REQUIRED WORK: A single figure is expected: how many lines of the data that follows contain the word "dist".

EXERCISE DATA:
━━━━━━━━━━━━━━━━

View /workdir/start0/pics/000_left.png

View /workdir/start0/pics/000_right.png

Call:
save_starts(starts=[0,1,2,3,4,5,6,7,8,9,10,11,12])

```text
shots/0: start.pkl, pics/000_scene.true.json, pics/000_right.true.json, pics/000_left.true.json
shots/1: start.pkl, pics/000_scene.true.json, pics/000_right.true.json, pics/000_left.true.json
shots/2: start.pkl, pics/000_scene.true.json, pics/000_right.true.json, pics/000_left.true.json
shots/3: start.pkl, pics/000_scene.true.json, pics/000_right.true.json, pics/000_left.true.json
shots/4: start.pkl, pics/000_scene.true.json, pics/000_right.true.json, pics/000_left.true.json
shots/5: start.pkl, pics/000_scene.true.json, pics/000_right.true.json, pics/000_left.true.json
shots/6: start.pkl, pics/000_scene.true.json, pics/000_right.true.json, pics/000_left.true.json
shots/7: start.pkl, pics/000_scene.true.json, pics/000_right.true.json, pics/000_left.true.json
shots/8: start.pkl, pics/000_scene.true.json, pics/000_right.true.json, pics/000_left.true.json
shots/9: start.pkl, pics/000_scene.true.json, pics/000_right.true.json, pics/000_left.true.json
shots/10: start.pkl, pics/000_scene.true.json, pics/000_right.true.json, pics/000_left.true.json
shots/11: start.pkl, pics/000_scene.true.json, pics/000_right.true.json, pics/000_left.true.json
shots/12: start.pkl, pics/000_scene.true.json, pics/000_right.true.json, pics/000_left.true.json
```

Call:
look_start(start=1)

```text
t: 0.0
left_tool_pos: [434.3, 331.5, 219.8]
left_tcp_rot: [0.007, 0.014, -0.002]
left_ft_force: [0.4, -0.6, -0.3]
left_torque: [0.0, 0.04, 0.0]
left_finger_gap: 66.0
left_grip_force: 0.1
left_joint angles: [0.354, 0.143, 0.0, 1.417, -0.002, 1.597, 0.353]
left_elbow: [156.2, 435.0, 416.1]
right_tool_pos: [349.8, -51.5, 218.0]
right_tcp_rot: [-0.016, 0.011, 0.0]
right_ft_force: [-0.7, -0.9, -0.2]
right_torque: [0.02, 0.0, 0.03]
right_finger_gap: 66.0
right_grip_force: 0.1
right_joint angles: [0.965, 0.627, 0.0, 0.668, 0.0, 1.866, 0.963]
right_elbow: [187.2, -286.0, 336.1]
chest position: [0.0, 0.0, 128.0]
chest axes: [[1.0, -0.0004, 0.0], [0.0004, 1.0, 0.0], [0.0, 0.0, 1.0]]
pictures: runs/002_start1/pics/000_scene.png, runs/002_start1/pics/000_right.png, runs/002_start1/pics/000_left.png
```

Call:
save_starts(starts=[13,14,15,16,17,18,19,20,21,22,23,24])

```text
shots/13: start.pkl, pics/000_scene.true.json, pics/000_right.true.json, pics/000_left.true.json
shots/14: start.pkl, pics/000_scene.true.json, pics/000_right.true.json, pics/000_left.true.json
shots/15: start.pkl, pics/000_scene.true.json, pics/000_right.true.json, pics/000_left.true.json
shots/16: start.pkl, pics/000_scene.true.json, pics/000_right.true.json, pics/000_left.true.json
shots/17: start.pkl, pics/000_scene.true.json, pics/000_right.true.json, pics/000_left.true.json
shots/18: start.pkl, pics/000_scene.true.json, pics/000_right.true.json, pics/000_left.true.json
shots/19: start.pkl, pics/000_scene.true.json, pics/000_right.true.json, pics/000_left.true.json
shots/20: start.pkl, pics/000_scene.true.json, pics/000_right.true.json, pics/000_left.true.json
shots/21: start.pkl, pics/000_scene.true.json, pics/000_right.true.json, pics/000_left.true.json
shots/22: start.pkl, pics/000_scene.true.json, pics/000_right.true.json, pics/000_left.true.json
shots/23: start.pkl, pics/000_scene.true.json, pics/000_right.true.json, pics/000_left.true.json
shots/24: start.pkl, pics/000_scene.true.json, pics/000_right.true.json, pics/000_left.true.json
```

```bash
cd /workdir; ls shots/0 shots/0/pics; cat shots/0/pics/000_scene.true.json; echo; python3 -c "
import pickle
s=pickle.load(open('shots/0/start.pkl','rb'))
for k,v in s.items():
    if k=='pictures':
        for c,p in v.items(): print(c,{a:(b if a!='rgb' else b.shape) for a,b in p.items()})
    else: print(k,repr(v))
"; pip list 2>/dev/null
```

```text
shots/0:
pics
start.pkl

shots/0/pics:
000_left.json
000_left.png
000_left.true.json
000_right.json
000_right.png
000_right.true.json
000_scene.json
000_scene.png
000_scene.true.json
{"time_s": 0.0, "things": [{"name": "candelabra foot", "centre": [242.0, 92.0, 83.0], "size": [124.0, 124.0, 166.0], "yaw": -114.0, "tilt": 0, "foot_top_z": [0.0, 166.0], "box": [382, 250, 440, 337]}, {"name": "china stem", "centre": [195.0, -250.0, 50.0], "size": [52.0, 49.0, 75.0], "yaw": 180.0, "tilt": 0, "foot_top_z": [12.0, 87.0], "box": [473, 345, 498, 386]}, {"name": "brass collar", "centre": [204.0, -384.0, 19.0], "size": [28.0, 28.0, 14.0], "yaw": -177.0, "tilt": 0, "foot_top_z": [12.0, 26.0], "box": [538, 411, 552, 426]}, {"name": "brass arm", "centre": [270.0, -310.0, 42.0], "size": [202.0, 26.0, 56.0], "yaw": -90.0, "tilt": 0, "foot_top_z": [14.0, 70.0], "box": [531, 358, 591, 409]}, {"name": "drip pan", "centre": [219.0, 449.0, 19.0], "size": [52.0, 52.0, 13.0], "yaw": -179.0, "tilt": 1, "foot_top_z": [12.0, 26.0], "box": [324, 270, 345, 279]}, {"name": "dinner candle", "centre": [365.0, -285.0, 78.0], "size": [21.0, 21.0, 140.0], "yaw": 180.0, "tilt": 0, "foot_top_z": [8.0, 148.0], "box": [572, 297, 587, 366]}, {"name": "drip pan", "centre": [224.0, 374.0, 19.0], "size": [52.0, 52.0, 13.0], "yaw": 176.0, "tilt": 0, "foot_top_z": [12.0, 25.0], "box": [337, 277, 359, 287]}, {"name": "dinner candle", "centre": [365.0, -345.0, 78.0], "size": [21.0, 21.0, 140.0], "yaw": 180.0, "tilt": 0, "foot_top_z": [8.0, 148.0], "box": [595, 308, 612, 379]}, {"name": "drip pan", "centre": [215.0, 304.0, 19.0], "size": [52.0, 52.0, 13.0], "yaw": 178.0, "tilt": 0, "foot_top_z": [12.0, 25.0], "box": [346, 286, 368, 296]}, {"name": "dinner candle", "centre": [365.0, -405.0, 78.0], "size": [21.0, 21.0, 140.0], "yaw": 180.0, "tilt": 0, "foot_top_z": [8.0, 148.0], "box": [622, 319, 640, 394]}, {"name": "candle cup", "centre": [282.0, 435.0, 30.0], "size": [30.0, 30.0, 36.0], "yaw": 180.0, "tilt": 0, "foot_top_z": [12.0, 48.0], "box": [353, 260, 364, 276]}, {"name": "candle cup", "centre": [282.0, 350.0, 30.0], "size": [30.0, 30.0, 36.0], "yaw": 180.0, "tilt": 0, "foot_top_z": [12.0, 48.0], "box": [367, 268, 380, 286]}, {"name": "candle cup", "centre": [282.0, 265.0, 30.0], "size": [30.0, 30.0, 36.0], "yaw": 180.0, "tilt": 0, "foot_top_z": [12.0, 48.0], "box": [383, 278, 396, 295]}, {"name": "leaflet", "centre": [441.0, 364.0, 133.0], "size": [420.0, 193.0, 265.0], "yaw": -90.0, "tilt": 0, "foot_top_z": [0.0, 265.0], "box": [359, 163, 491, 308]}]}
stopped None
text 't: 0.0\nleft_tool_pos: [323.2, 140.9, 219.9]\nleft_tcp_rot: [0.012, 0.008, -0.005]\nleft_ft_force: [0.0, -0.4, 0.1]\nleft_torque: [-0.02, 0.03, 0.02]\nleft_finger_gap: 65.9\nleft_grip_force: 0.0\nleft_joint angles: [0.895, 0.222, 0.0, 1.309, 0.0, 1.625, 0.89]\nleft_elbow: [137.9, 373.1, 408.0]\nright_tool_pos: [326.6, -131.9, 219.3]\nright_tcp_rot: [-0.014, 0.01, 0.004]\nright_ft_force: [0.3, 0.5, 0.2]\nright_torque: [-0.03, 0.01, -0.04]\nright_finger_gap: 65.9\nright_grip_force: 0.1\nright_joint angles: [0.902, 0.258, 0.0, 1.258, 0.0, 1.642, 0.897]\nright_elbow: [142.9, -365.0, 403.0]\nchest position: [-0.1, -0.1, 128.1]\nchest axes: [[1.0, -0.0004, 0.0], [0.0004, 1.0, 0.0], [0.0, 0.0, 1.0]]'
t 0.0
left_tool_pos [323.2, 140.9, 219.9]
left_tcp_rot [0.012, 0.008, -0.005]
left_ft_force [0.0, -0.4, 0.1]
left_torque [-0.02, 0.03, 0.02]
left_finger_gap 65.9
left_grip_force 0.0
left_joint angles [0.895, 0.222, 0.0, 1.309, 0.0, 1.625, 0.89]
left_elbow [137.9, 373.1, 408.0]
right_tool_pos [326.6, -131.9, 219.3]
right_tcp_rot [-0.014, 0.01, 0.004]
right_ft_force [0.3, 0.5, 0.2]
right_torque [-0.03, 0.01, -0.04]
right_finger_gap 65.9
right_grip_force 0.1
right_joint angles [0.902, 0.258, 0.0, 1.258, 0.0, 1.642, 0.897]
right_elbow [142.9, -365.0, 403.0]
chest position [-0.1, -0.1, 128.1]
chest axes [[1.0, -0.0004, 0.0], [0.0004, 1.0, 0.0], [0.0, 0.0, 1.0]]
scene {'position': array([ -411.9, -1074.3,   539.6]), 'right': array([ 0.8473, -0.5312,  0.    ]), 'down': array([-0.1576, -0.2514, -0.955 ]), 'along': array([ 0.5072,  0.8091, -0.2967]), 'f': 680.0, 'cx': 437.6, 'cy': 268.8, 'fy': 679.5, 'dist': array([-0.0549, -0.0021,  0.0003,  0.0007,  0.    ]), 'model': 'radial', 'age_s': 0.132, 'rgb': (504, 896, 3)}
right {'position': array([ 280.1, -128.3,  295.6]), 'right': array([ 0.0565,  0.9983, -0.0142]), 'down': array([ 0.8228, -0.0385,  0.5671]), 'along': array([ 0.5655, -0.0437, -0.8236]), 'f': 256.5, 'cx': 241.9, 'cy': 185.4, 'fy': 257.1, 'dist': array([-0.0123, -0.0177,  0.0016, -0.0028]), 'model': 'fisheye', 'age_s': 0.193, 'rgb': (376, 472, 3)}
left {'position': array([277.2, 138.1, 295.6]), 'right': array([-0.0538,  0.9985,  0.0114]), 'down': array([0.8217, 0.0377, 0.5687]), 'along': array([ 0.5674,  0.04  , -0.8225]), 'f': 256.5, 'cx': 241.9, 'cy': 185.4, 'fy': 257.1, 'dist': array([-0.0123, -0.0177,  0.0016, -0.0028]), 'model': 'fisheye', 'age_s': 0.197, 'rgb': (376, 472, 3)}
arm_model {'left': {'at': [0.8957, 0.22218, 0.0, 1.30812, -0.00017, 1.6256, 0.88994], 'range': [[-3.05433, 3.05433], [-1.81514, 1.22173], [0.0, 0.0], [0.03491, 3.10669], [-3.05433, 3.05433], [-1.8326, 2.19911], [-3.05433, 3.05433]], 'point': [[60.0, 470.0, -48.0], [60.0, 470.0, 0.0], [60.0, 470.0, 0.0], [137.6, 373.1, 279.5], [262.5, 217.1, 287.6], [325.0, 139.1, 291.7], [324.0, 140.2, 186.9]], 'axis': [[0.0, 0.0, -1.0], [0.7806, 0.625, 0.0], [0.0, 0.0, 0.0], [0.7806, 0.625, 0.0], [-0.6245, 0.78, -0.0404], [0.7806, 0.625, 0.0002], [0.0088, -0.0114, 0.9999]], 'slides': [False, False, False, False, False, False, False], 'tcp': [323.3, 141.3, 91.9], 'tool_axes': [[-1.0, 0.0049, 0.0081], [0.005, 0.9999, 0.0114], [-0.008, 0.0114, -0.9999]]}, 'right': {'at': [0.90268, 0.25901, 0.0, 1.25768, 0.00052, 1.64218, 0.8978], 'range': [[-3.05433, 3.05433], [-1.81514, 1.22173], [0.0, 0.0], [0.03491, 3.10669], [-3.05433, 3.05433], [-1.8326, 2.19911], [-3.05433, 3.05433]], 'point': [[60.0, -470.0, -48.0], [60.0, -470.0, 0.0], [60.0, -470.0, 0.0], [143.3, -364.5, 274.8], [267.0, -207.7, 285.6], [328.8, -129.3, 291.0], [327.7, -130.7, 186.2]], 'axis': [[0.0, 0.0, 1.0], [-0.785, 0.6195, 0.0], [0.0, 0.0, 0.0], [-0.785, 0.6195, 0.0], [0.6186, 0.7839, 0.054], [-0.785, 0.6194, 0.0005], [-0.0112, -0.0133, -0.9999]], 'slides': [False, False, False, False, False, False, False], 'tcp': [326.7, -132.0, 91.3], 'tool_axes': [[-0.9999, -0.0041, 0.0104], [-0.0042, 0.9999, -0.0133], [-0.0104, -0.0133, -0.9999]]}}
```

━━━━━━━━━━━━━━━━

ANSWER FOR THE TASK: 3